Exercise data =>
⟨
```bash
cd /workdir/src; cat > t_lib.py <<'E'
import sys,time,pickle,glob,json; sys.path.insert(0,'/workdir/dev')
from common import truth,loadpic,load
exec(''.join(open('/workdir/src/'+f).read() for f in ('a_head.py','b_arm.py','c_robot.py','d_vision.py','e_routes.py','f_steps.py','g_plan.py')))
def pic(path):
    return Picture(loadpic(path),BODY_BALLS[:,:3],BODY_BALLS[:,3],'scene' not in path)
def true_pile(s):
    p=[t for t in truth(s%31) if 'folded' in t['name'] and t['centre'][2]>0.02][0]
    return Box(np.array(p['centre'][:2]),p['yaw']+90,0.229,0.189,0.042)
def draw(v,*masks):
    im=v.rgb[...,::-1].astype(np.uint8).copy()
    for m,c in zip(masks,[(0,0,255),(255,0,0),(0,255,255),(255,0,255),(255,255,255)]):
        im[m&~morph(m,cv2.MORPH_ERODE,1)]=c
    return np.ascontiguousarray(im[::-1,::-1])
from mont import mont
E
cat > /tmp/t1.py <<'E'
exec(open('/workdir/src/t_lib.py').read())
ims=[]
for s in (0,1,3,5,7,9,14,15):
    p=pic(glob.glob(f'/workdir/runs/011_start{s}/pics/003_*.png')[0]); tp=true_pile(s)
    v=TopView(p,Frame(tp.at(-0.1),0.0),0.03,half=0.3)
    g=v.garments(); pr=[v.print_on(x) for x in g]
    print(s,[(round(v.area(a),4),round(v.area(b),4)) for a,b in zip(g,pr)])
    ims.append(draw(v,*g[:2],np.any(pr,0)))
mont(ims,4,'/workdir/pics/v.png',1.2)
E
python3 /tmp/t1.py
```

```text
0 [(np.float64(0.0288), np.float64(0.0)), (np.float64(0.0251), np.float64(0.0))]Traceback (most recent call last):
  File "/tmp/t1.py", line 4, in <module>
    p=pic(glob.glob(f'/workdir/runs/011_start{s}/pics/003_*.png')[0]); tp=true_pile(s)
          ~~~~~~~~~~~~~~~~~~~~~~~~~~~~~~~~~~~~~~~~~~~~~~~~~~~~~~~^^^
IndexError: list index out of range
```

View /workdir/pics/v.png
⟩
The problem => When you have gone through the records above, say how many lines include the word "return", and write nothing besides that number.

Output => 3